Who said this:
This piece was supposed to run on the front page of the Washington Post. They turned it down went cool on it on the grounds that it was too long and too supportive of Obamacare. It’s worth remembering before we all go into a Beltway frenzy about SCOTUS and the ACA – that this issue affects people’s lives in the most graphic and direct way imaginable. It becomes the difference between living with chronic illnesses or being healthy. It can be the difference between a short life and a long one.
I’ve evolved on this issue. In general, I find a huge amount to admire in America’s private healthcare system and wouldn’t want to alter its essential private structure. But its simply staggering inefficiencies, massive costs, and failure to provide health to the working poor persuaded me of the need for reform. And at some deep level, when I consult my conscience, I find denying people healthcare different than denying them a job or a mortgage or a car or an iPhone, or any other material goods. Without your health, you can enjoy none of this.

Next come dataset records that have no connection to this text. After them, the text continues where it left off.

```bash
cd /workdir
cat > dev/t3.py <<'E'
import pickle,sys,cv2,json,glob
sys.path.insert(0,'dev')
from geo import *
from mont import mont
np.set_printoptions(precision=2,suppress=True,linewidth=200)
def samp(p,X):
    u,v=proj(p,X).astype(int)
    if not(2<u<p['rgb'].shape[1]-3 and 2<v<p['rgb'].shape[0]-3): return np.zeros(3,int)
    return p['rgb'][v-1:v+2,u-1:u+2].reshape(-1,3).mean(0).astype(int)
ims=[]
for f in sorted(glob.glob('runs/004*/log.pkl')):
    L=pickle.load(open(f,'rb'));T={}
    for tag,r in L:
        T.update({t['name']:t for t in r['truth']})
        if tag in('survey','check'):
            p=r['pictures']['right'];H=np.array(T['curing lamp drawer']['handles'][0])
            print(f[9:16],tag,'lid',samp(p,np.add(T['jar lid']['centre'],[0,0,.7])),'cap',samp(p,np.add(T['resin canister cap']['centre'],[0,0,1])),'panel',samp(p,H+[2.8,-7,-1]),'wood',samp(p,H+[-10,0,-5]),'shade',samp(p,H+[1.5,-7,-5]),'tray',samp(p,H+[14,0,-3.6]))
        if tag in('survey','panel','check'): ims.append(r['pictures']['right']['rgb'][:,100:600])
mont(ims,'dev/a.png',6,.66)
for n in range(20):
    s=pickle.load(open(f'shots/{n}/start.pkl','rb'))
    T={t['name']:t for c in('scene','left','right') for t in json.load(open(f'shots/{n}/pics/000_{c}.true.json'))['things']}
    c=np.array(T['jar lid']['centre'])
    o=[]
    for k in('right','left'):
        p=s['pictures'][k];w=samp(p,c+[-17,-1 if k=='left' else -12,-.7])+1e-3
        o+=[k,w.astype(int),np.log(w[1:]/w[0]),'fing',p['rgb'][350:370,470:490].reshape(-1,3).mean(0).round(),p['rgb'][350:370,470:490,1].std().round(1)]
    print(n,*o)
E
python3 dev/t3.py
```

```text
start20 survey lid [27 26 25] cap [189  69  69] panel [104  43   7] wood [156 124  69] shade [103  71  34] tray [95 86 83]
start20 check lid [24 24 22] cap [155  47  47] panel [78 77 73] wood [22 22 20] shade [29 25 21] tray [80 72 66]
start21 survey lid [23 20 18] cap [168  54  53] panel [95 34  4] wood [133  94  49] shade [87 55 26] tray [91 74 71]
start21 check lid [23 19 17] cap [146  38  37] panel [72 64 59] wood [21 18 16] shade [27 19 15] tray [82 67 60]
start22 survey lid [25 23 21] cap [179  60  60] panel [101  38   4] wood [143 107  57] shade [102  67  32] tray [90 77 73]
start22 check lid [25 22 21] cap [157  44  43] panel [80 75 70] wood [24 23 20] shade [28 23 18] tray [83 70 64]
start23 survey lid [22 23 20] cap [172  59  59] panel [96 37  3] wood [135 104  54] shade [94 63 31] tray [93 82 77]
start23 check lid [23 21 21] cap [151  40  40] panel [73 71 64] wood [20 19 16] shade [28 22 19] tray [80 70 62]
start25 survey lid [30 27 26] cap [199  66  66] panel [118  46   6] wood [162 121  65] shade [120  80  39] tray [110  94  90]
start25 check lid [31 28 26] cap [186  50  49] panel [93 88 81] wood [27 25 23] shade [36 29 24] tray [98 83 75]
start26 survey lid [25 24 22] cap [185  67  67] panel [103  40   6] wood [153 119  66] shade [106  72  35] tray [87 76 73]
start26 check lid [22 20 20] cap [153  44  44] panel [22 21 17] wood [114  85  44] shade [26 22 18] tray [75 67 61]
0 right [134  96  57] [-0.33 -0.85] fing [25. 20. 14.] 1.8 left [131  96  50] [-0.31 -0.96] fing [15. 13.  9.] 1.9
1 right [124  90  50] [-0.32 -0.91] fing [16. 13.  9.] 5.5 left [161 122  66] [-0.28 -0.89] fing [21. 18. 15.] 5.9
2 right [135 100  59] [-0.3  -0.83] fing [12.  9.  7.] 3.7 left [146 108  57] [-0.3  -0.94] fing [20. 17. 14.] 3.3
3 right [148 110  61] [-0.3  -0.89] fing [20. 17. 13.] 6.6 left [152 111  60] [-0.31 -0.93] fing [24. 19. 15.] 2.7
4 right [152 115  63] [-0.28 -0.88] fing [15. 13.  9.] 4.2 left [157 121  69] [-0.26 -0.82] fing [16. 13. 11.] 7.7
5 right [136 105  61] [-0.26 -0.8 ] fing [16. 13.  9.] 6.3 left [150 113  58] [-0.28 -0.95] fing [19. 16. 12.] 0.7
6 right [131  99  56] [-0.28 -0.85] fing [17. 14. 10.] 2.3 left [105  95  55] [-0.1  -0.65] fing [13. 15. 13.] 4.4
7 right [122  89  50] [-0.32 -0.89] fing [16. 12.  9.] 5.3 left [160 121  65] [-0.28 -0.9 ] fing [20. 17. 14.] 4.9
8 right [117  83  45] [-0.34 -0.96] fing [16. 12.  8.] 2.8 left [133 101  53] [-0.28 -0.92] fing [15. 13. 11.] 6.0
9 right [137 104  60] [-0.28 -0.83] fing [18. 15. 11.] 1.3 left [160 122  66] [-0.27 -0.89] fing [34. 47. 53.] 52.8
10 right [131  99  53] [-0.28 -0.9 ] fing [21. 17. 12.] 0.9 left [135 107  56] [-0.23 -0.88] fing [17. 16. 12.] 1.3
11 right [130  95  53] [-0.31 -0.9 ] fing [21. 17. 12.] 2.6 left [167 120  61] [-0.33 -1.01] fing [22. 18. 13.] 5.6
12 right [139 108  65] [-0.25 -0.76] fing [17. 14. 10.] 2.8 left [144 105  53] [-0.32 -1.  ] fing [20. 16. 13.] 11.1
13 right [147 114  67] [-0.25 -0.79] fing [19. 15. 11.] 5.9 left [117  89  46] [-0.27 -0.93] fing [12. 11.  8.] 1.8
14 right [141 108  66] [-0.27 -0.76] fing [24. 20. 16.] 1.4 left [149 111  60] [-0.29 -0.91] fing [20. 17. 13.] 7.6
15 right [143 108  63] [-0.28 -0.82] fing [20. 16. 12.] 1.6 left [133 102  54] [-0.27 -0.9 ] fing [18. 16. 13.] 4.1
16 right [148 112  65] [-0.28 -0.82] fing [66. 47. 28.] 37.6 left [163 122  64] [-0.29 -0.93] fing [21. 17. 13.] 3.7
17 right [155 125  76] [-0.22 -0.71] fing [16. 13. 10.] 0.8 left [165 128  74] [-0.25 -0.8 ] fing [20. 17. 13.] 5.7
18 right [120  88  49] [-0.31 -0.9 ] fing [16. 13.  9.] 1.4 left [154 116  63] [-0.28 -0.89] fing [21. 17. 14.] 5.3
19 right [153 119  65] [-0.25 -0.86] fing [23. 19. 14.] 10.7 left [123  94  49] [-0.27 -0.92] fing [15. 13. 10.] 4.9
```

I remember my instant, sustained reaction when my friends became sick and died for so many grueling years. It was inconceivable for me then that these people should be left to suffer and die in a country as wealthy as we are. If that’s true of my friends, it must also be true of those I have never known, whose bodies are no different than mine, whose pain is no less acute, whose lives are no less sacred. You can call this the Golden Rule if you want. Or Christian principles.
Eighteen years after pimping Betsy McCaughey in the TNR, two years after reform was passed (again, with his principled Burkean objections a constant obstacle), and perhaps a month before SCOTUS strikes the law down (or worse yet, kills the individual mandate while leaving the rest intact so as to blame Obama for the inevitable premium increases that will come with no mandate- and would anyone put this past Roberts and Scalia, who are basically Karl Rove in judicial robes?), the Beard of Self-Reflection finds the need for health care reform.
In other news, in 1965 the surviving members of the Titanic crew decide maybe they should have looked out for icebergs.